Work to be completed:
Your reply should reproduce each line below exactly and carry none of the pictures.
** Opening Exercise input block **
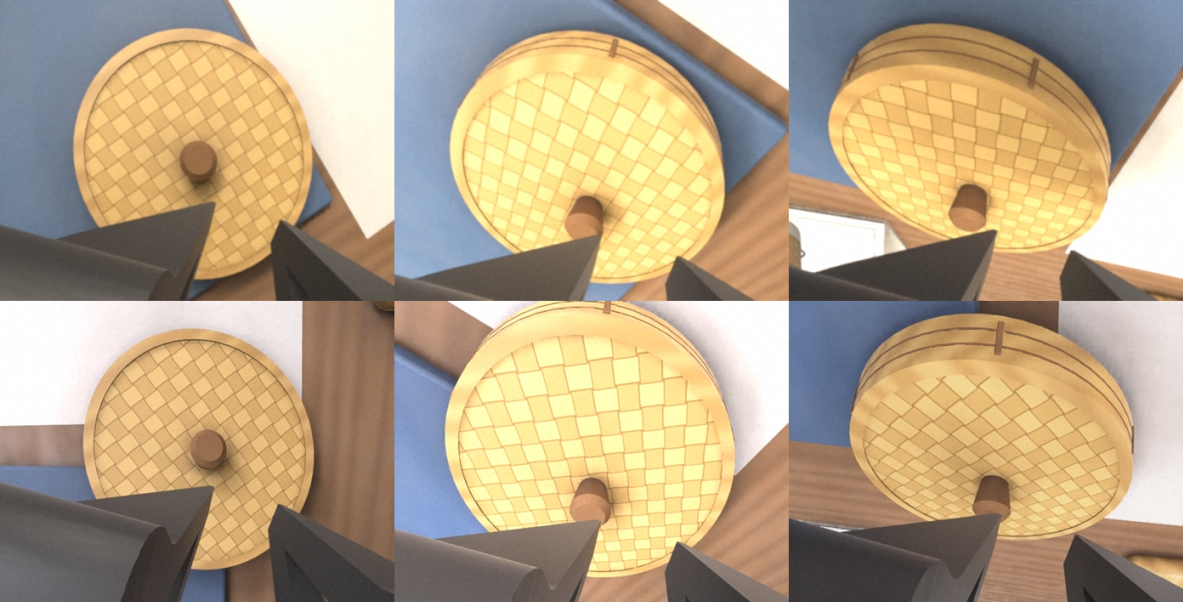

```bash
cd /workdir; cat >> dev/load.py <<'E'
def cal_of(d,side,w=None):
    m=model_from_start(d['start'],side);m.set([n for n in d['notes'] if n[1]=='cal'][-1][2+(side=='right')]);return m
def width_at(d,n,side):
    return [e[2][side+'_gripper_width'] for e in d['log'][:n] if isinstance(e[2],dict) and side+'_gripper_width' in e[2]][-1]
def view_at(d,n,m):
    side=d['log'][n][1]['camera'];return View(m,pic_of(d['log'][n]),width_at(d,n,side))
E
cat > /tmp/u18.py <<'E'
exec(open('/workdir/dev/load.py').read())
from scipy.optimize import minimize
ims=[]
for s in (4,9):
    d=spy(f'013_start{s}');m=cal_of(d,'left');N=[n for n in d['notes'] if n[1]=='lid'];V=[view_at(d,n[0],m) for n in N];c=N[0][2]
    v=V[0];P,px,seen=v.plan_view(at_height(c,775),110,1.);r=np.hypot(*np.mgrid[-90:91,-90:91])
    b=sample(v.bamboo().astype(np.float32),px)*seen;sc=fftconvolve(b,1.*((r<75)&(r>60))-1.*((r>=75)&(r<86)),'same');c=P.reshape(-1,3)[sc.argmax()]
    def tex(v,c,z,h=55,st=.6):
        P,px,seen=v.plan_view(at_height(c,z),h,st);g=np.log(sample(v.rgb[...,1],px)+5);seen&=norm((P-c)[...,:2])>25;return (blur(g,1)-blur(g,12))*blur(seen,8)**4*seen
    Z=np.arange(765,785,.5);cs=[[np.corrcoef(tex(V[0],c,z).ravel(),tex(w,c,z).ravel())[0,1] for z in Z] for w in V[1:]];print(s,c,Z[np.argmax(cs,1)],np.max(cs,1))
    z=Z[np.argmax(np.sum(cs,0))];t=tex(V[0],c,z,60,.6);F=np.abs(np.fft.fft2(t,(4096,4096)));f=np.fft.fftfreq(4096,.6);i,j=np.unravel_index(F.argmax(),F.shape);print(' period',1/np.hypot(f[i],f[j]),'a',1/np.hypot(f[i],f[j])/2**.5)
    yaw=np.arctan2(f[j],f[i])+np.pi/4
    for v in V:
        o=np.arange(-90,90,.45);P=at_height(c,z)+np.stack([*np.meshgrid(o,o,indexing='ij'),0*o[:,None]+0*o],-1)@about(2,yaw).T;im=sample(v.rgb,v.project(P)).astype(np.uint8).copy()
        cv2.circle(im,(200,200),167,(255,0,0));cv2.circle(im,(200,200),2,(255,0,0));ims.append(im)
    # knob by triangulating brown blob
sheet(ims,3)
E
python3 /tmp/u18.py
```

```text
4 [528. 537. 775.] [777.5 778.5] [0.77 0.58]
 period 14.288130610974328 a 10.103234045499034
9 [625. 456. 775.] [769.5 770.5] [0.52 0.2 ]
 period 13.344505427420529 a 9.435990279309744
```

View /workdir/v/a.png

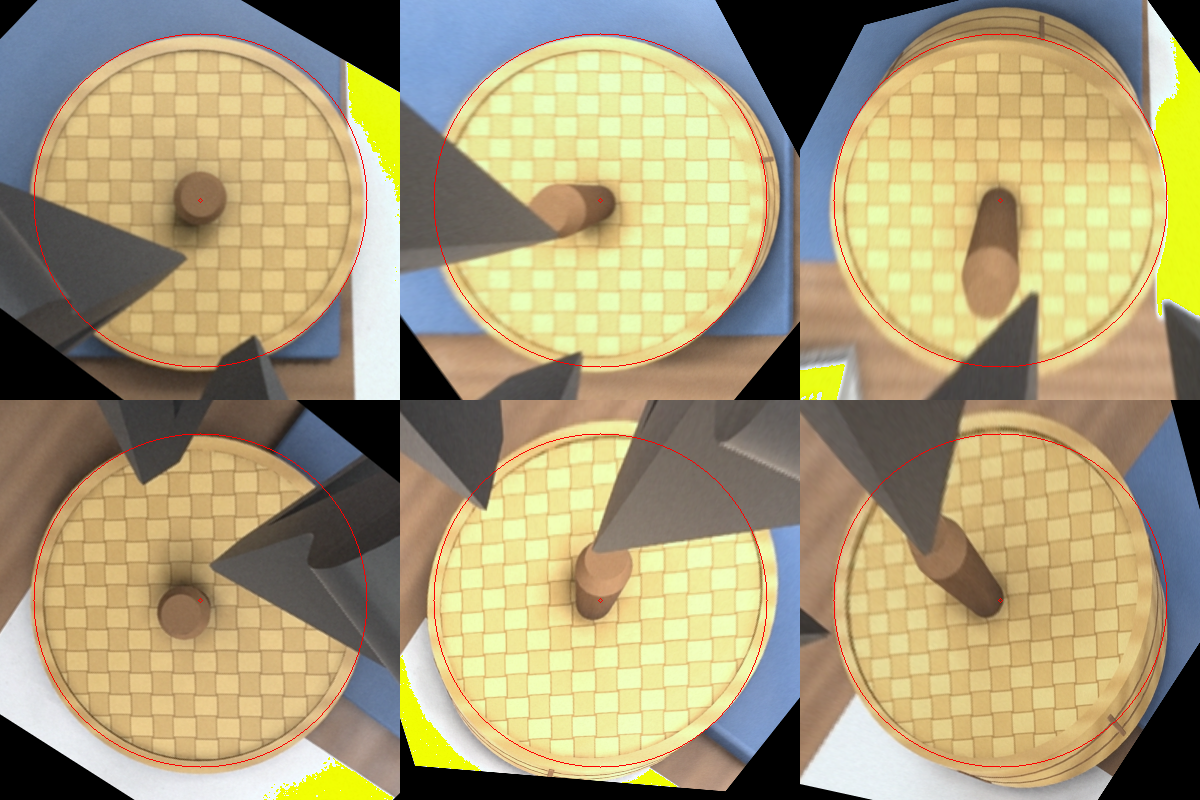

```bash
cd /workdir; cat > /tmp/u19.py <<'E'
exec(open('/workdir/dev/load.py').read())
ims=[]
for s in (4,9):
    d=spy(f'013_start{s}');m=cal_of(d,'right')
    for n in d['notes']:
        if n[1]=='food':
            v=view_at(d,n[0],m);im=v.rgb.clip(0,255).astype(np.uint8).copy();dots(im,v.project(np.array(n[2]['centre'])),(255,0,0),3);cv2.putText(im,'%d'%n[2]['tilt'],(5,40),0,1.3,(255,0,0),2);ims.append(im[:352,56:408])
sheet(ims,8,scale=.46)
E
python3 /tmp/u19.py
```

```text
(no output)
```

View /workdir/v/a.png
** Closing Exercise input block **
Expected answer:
```bash
cd /workdir; cat >> dev/load.py <<'E'
def cal_of(d,side,w=None):
    m=model_from_start(d['start'],side);m.set([n for n in d['notes'] if n[1]=='cal'][-1][2+(side=='right')]);return m
def width_at(d,n,side):
    return [e[2][side+'_gripper_width'] for e in d['log'][:n] if isinstance(e[2],dict) and side+'_gripper_width' in e[2]][-1]
def view_at(d,n,m):
    side=d['log'][n][1]['camera'];return View(m,pic_of(d['log'][n]),width_at(d,n,side))
E
cat > /tmp/u18.py <<'E'
exec(open('/workdir/dev/load.py').read())
from scipy.optimize import minimize
ims=[]
for s in (4,9):
    d=spy(f'013_start{s}');m=cal_of(d,'left');N=[n for n in d['notes'] if n[1]=='lid'];V=[view_at(d,n[0],m) for n in N];c=N[0][2]
    v=V[0];P,px,seen=v.plan_view(at_height(c,775),110,1.);r=np.hypot(*np.mgrid[-90:91,-90:91])
    b=sample(v.bamboo().astype(np.float32),px)*seen;sc=fftconvolve(b,1.*((r<75)&(r>60))-1.*((r>=75)&(r<86)),'same');c=P.reshape(-1,3)[sc.argmax()]
    def tex(v,c,z,h=55,st=.6):
        P,px,seen=v.plan_view(at_height(c,z),h,st);g=np.log(sample(v.rgb[...,1],px)+5);seen&=norm((P-c)[...,:2])>25;return (blur(g,1)-blur(g,12))*blur(seen,8)**4*seen
    Z=np.arange(765,785,.5);cs=[[np.corrcoef(tex(V[0],c,z).ravel(),tex(w,c,z).ravel())[0,1] for z in Z] for w in V[1:]];print(s,c,Z[np.argmax(cs,1)],np.max(cs,1))
    z=Z[np.argmax(np.sum(cs,0))];t=tex(V[0],c,z,60,.6);F=np.abs(np.fft.fft2(t,(4096,4096)));f=np.fft.fftfreq(4096,.6);i,j=np.unravel_index(F.argmax(),F.shape);print(' period',1/np.hypot(f[i],f[j]),'a',1/np.hypot(f[i],f[j])/2**.5)
    yaw=np.arctan2(f[j],f[i])+np.pi/4
    for v in V:
        o=np.arange(-90,90,.45);P=at_height(c,z)+np.stack([*np.meshgrid(o,o,indexing='ij'),0*o[:,None]+0*o],-1)@about(2,yaw).T;im=sample(v.rgb,v.project(P)).astype(np.uint8).copy()
        cv2.circle(im,(200,200),167,(255,0,0));cv2.circle(im,(200,200),2,(255,0,0));ims.append(im)
    # knob by triangulating brown blob
sheet(ims,3)
E
python3 /tmp/u18.py
```

```text
4 [528. 537. 775.] [777.5 778.5] [0.77 0.58]
 period 14.288130610974328 a 10.103234045499034
9 [625. 456. 775.] [769.5 770.5] [0.52 0.2 ]
 period 13.344505427420529 a 9.435990279309744
```

View /workdir/v/a.png


```bash
cd /workdir; cat > /tmp/u19.py <<'E'
exec(open('/workdir/dev/load.py').read())
ims=[]
for s in (4,9):
    d=spy(f'013_start{s}');m=cal_of(d,'right')
    for n in d['notes']:
        if n[1]=='food':
            v=view_at(d,n[0],m);im=v.rgb.clip(0,255).astype(np.uint8).copy();dots(im,v.project(np.array(n[2]['centre'])),(255,0,0),3);cv2.putText(im,'%d'%n[2]['tilt'],(5,40),0,1.3,(255,0,0),2);ims.append(im[:352,56:408])
sheet(ims,8,scale=.46)
E
python3 /tmp/u19.py
```

```text
(no output)
```

View /workdir/v/a.png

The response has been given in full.